Syrian Rebels Alarmed By Reports Covert CIA Aid Will End
By Nazih Osseiran – FT
Syrian rebels reliant on US help in their battle against Bashar al-Assad’s regime have reacted with dismay and disbelief to reports that President Donald Trump is to end a covert CIA programme to arm and train opposition forces.
Many say they were not informed of any changes to the policy introduced by Barack Obama in 2013 as part of efforts to put pressure on the Syrian president and bring about a political settlement. Mr Assad’s main backer, Russia, has long pushed for the US to end support.
According to a report first published by the Washington Post, Mr Trump decided last month to end funding for the CIA programme. Rebels say their CIA interlocutors have not confirmed any change, and political opposition figures who met US officials earlier this week say they, too, were given no hint of any change. The White House has not confirmed its cancellation of the programme.

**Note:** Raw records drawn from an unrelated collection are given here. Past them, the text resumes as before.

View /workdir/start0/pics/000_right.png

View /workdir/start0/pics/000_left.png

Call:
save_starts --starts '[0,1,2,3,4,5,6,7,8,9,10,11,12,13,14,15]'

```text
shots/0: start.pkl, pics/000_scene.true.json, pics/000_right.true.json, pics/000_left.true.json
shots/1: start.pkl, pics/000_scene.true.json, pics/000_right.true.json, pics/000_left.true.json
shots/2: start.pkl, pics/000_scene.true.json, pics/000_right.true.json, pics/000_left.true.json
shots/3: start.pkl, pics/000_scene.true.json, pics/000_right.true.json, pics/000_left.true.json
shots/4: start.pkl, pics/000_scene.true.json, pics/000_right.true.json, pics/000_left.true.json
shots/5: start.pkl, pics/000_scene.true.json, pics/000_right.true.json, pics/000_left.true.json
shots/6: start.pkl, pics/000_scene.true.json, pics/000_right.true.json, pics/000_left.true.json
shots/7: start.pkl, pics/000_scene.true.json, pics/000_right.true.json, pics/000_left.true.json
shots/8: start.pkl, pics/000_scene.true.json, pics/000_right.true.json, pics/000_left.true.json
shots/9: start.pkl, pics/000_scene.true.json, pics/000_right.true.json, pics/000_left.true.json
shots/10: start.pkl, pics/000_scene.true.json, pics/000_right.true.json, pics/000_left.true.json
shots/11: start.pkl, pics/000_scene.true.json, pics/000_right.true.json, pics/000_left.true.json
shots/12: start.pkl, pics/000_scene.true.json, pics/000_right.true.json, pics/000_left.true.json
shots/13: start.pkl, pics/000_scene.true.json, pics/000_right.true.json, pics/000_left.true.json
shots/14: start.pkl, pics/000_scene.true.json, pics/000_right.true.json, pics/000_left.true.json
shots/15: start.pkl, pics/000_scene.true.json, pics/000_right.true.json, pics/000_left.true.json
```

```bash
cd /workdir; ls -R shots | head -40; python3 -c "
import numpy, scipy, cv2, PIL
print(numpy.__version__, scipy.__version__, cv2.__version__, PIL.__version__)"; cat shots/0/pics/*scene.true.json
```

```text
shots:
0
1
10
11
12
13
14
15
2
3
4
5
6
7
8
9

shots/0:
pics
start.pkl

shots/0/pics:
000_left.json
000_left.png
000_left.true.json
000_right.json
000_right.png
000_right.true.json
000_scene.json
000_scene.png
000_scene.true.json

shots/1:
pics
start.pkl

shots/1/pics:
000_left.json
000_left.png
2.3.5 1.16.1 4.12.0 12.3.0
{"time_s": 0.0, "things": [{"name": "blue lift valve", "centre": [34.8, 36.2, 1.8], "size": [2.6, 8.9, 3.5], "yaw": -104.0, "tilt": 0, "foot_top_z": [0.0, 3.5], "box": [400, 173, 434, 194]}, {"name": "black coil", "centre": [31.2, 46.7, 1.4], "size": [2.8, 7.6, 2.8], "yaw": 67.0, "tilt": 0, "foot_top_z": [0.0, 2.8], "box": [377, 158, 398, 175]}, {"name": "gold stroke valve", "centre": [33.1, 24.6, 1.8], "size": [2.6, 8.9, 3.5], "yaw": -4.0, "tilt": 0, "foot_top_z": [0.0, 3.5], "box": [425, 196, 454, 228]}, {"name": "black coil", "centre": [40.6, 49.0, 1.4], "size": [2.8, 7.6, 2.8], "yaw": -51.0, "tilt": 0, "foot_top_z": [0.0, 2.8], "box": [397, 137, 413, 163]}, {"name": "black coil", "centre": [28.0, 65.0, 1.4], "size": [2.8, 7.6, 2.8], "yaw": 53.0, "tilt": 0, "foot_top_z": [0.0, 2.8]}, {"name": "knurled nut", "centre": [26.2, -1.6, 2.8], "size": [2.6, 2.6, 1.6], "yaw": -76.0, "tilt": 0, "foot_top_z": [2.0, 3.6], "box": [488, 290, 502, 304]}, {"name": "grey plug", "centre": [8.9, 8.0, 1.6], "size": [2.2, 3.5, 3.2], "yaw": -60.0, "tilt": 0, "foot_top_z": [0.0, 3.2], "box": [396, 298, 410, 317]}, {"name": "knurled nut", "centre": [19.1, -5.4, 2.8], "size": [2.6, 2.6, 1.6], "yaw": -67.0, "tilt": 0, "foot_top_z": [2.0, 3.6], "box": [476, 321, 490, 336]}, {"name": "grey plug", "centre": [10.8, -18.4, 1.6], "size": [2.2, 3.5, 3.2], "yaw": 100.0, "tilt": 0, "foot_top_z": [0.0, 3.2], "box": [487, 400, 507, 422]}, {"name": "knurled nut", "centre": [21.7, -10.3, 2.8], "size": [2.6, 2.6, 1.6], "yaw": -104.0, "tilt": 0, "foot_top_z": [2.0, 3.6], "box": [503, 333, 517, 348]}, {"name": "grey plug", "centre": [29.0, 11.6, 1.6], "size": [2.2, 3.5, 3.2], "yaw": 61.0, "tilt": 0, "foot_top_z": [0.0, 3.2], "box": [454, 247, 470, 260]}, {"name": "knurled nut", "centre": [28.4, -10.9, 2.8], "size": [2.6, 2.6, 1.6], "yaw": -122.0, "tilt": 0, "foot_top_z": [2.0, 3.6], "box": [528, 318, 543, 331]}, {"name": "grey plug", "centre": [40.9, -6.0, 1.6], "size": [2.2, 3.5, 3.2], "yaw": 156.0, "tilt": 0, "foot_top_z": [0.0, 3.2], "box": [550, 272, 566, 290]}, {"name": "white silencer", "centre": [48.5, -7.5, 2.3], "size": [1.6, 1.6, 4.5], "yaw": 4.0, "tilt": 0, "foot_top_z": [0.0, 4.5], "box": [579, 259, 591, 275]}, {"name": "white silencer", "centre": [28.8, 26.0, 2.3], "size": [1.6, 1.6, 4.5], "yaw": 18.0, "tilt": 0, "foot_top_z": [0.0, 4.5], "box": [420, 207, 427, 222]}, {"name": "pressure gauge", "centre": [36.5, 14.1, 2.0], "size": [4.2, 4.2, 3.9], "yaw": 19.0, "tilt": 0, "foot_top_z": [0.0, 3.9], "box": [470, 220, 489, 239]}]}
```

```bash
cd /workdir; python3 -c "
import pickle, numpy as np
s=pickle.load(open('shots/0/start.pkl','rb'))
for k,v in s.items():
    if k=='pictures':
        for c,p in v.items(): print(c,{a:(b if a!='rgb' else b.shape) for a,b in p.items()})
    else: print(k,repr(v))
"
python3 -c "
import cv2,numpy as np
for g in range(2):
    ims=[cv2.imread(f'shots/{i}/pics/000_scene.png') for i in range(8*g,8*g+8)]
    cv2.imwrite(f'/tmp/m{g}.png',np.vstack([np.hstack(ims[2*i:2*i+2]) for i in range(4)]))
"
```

“Until now, nothing is confirmed. There have been no changes on the ground. When we spoke to the concerned parties [in the operations room] they were also surprised at the news,” said Hassan Hamadeh, commander of the rebel group Division 101. “Co-ordination is on going, and everything has been happening normally.”
One rebel commander, who asked not to be named, said US support had been waning for months, but noted that the rebels were given their salaries as normal last month. He said rebel commanders had been given no warning by US officials. They said they were waiting to see what happens in the coming days when funding is likely to be disbursed for the following month. Still he believed the decision was final. “The CIA’s role is done,” the rebel commander said.
An opposition figure who works closely with the US State Department said US officials had hinted in a meeting this week that the Trump administration would be rolling out a new vision for Washington’s Syria policy in the coming months.
Many in the opposition speculated that the decision was not taken last month, as reported, but more recently during Mr Trump’s meetings with Russian President Vladimir Putin at the G20 summit this month. US officials who spoke to the Post said the decision had been taken well before that meeting.
“We can’t know for sure what happened, or when, but this is clearly an American effort to improve their relations with Russia,” the rebel commander said.
Since Mr Trump came to office, his policy on Syria has shifted several times. He began his presidency vowing to end support for the opposition, but then became the first western government to bomb Mr Assad in response to a chemical weapons attack. This boosted opposition hopes he would turn out to be a more forceful figure against the Syrian government than his predecessor, Barack Obama.
The programme, funded by international intelligence agencies from western countries, Gulf states, and Turkey, had long been fraught by rebel rivalries and feuds between donor states. The CIA funding for rebel groups fed into two internationally backed operations rooms that supported an array of rebel groups seen as ideological moderates — one based in Jordan to help rebels in the south, and one based in Turkey to funnel aid to rebels in the north.
Many observers and even rebels themselves criticised the programme for turning a blind eye to its funding ending up with jihadis. Rebels who received support would return to volatile territories in Syria, only to be pressured by an al-Qaeda-linked jihadi group to hand over a cut. “Frankly so much of the weapons and ammunition were going to [Syria’s al-Qaeda affiliate] that it’s probably a good thing,” a third opposition figure said.
For all the criticism of the US support, one of the rebel commanders said losing it would push Syria further toward Islamists or Mr Assad. “I don’t want the Americans to leave, because this means Syria has been surrendered — on one side, to the Turks and the Muslim Brotherhood groups it supports in Syria, and on the other side, to Russia and the regime.”